Creación de paquetes de R/Bioconductor para el análisis de metagenomas.
Bienvenida
Les damos la bienvenida al Workshop Creación de paquetes de R/Bioconductor para el análisis de metagenomas!
En los últimos años la metagenómica ha cobrado una gran importancia para el descubrimiento de nuevos grupos microorganismos y rutas metabólicas. En este taller revisaremos los métodos más recientes para analizar datos metagenómicos, usando herramientas de software libre y paquetes de R especializados que están disponibles libremente vía Bioconductor.
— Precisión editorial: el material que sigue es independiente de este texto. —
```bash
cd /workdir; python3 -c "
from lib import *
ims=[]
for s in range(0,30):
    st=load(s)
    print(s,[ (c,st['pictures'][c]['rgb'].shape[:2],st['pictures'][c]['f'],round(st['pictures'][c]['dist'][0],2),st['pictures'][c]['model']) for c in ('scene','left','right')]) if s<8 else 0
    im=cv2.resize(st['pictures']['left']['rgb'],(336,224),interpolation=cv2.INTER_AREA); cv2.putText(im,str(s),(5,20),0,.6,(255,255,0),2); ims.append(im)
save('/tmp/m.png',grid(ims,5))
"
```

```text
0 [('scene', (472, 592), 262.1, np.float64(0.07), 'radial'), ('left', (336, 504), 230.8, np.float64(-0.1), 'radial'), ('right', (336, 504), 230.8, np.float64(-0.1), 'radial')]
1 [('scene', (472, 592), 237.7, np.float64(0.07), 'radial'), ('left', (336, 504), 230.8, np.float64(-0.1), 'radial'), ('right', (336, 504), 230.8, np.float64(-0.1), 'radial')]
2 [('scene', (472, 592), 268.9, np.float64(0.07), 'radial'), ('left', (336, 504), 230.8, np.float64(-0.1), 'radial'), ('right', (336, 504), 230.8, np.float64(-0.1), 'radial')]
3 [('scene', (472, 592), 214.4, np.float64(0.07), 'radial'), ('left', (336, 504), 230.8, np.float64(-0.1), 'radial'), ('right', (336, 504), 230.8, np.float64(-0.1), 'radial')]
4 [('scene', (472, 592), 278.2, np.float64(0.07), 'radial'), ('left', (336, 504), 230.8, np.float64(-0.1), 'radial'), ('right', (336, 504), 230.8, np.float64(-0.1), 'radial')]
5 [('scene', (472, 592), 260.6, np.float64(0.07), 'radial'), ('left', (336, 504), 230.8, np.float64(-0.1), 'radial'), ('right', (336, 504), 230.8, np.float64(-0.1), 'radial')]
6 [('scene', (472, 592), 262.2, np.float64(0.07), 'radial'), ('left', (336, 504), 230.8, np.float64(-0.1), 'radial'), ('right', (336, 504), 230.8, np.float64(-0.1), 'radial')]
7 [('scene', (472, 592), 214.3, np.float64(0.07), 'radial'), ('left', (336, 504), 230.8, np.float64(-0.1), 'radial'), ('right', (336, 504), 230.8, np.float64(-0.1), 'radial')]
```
Durante este taller aprenderás a reconstruir genomas a partir de metagenomas utilizando diferentes herramientas de software libre y revisaremos diferentes estrategias de binning y predicción metabólica. Adicionalmente, identificaremos áreas de oportunidad para el desarrollo de software en metagenómica y aprenderás los pasos para crear tus propios paquetes para generar herramientas que resuelvan estas problemáticas actuales.
0.1 Instructores
- Dra. Mirna Vázquez Rosas Landa: Investigadora en el Instituto de Ciencias de Mar y Limnología de la UNAM.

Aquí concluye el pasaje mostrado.